Other common names of this principle are

  • Reverse Engineering,

  • De-compile,

  • contradiction,

  • turnaround,

  • opposition,

  • contrast, or

  • reversal.


“Invert, always invert.” - Carl Jacobi


“The pessimist complains about the wind; the optimist expects it to change; the realist adjusts the sails.” - William Arthur Ward


“Optimistic contrarians are the rarest breed.” - Naval Ravikant


Inversion
Image by Author - Inversion

8. Law of Triviality

Human beings generally spend time more on discussing what they know better or easier rather focus on what is important.


This happened in a parliament where discussion on building a Bike shed took about 45 minutes while discussion on Nuclear Plant was about 2.5 minutes giving the name ‘Bike shed Effect’.


“Delay is the deadliest form of denial.” - Cyril Northcote Parkinson


“Work expands so as to fill the time available for its completion.” - Cyril Northcote Parkinson


“It is not enough to be busy. So are the ants. The question is: What are we busy about?” - Henry David Thoreau


Law of Triviality
Image by Author - Law of Triviality

9. Map Is Not the Territory

What you read, listen or watch is far different from the reality.


This means the information you are consuming is just perceptions and limited perspective and there is a high chance that many other variables are either missed deliberately or inadvertently.


“Once you see the world from a producer perspective, your perceptions sharpen like a fine-tuned radio frequency, from static to clear stereo sound. Suddenly, opportunities have clarity, ideas surface, and scams are exposed.” - MJ Demarco


“Everything we hear is an opinion, not a fact. Everything we see is a perspective, not the truth.” - Marcus Aurelius



Map is not the territory
Image by Author - Map is not the territory

10. Occam’s Razor

The rule is based on William of Occam which says any simple explanation should be preferred over a complex explanation about anything.

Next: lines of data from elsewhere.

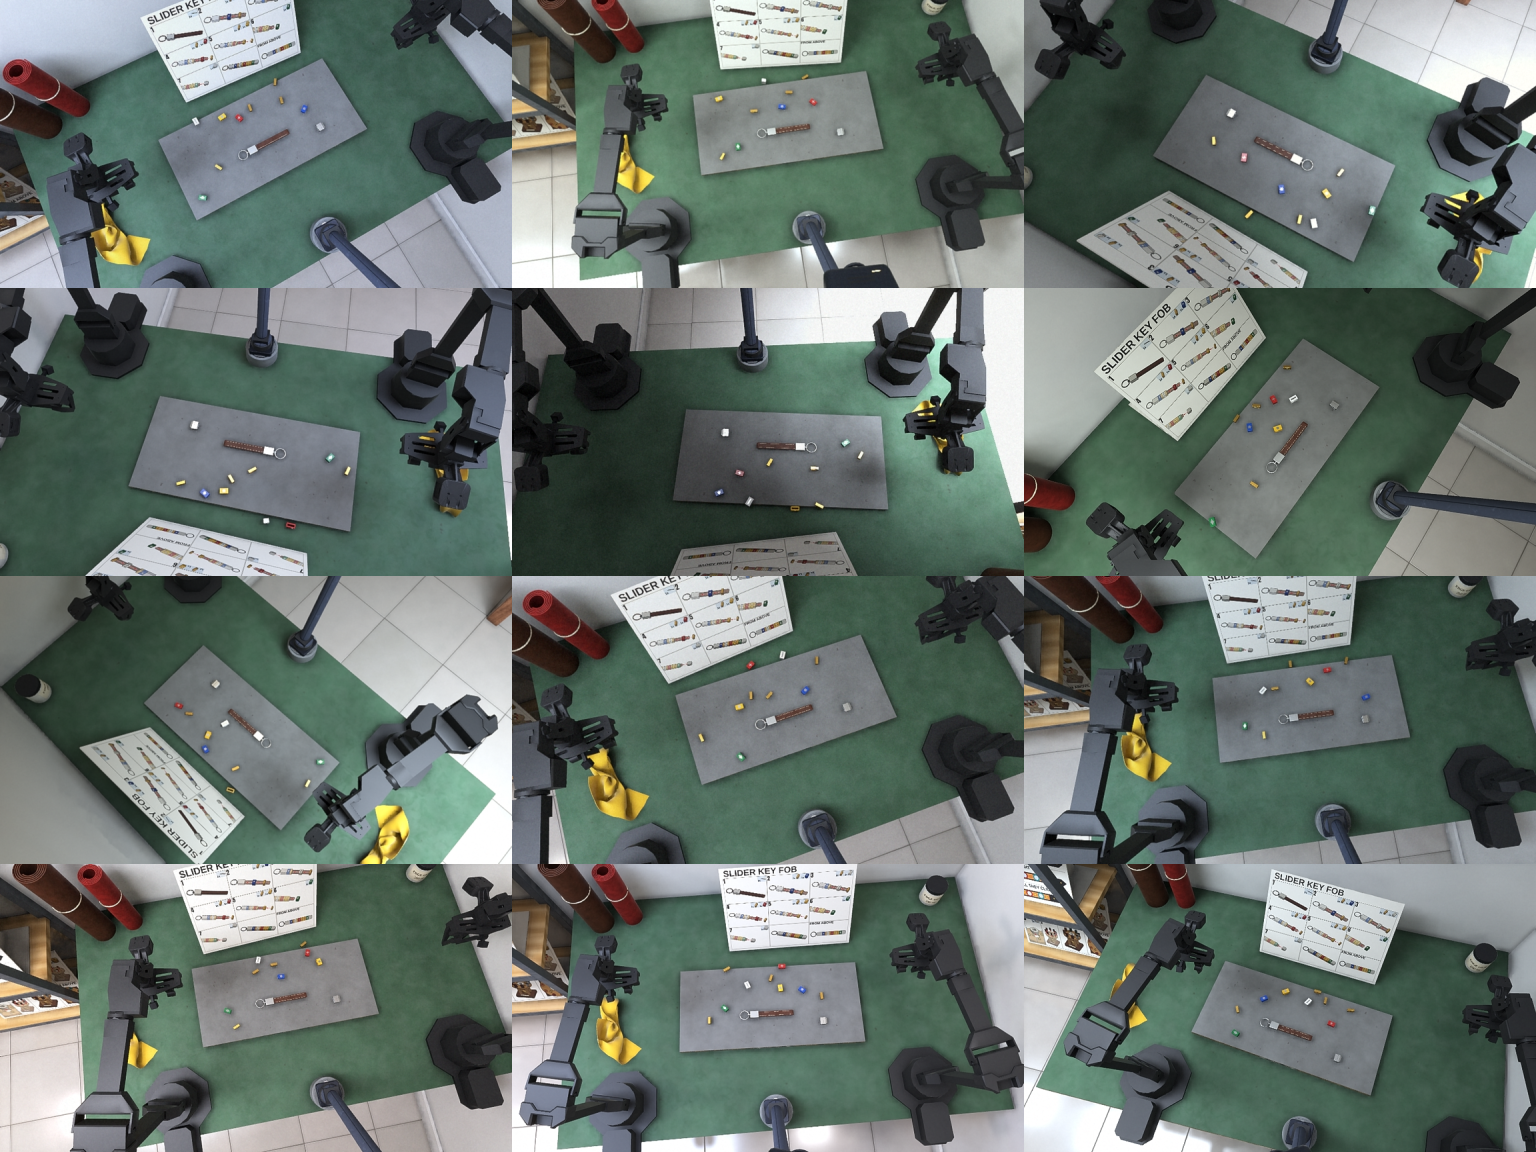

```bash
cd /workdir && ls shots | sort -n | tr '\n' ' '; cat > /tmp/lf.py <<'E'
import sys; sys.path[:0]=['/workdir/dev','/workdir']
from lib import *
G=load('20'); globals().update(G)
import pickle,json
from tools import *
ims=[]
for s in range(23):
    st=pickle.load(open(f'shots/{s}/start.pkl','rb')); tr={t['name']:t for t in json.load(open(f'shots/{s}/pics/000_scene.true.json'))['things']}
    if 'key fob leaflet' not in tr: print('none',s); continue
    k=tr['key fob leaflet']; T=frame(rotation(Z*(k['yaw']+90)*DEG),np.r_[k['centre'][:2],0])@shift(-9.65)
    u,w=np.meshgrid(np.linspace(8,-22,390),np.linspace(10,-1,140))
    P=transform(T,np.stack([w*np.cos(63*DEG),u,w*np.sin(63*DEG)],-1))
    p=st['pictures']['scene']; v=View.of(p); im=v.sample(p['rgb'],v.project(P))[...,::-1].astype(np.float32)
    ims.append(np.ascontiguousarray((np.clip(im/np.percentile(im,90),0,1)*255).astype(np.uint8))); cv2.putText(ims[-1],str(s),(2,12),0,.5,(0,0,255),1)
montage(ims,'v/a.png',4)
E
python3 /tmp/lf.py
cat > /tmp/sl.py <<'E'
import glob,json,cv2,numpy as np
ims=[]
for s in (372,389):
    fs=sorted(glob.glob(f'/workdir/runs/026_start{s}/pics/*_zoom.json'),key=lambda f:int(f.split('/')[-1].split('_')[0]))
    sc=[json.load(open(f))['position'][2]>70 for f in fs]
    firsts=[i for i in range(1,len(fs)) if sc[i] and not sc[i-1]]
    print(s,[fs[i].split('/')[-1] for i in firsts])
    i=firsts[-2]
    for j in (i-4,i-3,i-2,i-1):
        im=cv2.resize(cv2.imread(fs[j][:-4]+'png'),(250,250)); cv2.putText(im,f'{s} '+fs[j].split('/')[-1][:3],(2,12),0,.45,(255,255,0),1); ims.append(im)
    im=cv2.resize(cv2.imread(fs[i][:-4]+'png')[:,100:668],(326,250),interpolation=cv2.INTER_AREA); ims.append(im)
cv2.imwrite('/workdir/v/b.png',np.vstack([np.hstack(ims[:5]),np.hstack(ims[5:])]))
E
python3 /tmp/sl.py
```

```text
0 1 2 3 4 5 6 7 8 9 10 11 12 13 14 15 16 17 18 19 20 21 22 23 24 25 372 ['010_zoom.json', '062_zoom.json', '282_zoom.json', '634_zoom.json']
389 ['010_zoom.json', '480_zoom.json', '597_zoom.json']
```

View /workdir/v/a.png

If someone complicates things it means they don’t understand completely.


Another justification is complex things break easily over simple things.


“Seeing the small is called clarity.” - Lao Tzu


“Simplicity is the keynote of all true elegance.” - Coco Chanel


“It is the mark of a charlatan to explain a simple concept in a complex way.” - Naval Ravikant


Occam’s Razor
Image by Author - Occam’s Razor

Being shown a new mental model isn’t enough.


To get real value out of them, you need to understand them deeply and apply in real life context.


And, if you see or hear an abstraction which comes up again and again, and you don’t understand it well, there must be a reason it's a hidden mental model waiting to be unlocked.